Télio Navega
Na região da Galícia, na Espanha, um vento quente e úmido sopra do Sudoeste até sua costa, no Norte do país. Seu nome é Ardalén e vem do Atlântico, especialmente da região do Caribe e da Costa Leste dos Estados Unidos. Comumente associado à mudança de tempo, ele ainda tem um sentido poético como símbolo de saudade e memória, temas centrais do quadrinho “Ardalén”, do espanhol Miguelanxo Prado, recém-lançado no Brasil pela editora Conrad.
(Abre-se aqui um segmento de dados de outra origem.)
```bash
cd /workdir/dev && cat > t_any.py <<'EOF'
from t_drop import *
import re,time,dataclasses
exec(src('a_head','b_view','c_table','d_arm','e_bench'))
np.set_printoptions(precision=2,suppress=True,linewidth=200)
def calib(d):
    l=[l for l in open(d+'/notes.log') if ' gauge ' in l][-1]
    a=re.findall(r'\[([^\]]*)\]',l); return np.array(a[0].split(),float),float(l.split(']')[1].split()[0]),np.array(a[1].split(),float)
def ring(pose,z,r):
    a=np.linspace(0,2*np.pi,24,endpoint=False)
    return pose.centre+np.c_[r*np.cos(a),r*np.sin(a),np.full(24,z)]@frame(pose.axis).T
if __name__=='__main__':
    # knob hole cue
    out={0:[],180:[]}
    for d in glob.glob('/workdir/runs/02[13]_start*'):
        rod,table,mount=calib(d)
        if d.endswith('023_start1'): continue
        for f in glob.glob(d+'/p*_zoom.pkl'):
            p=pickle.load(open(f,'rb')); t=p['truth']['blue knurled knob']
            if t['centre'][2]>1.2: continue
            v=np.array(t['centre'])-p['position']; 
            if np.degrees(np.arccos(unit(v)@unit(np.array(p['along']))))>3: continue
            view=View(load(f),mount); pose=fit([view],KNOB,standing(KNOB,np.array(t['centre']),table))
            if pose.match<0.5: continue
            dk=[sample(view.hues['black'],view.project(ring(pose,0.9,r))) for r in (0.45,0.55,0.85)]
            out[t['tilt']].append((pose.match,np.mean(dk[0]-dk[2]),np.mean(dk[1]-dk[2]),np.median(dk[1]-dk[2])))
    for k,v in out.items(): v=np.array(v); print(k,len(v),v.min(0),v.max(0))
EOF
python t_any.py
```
Tudo uma pegadinha poética de seu autor, que brinca com a etimologia da
palavra para criar o título, conforme explicou em entrevista à editora
Norma, responsável pela publicação original de “Ardalén” na Espanha:
“Temos uma tonelada de ventos em todos os lugares e, surpreendentemente,
na Galícia, o vento que sopra mais e nos traz chuva, que nos define
como país, é simplesmente o vento sudoeste. Decidi que tinha de lhe dar
um nome e deparei-me com o presente da etimologia galega: ar do alén
significa ao mesmo tempo ‘ar’, ‘vento do outro lado do Atlântico’, mas
alén é também ‘o além’.”
Encontro na Galícia
No quadrinho, uma mulher viaja até uma aldeia no interior da Galícia em busca de vestígios do avô, desaparecido há décadas. Lá, ela encontra um velho marinheiro solitário que pode tê-lo conhecido, mas suas lembranças, tão intensas quanto nebulosas, tornam difícil distinguir o real da fantasia. A mulher passa então a questionar o estado mental desse homem recluso com suas memórias, que rendem páginas delirantes, numa viagem ao passado que às vezes se transforma numa fábula alucinada.
— O que eu tinha em mente ao começar a escrever eram elementos como a construção da identidade, a memória e a automanipulação das lembranças — explica Prado, por e-mail, ao GLOBO. — Com esses ingredientes, percebi logo que a atmosfera do realismo mágico era a que melhor se ajustava à história que eu queria contar.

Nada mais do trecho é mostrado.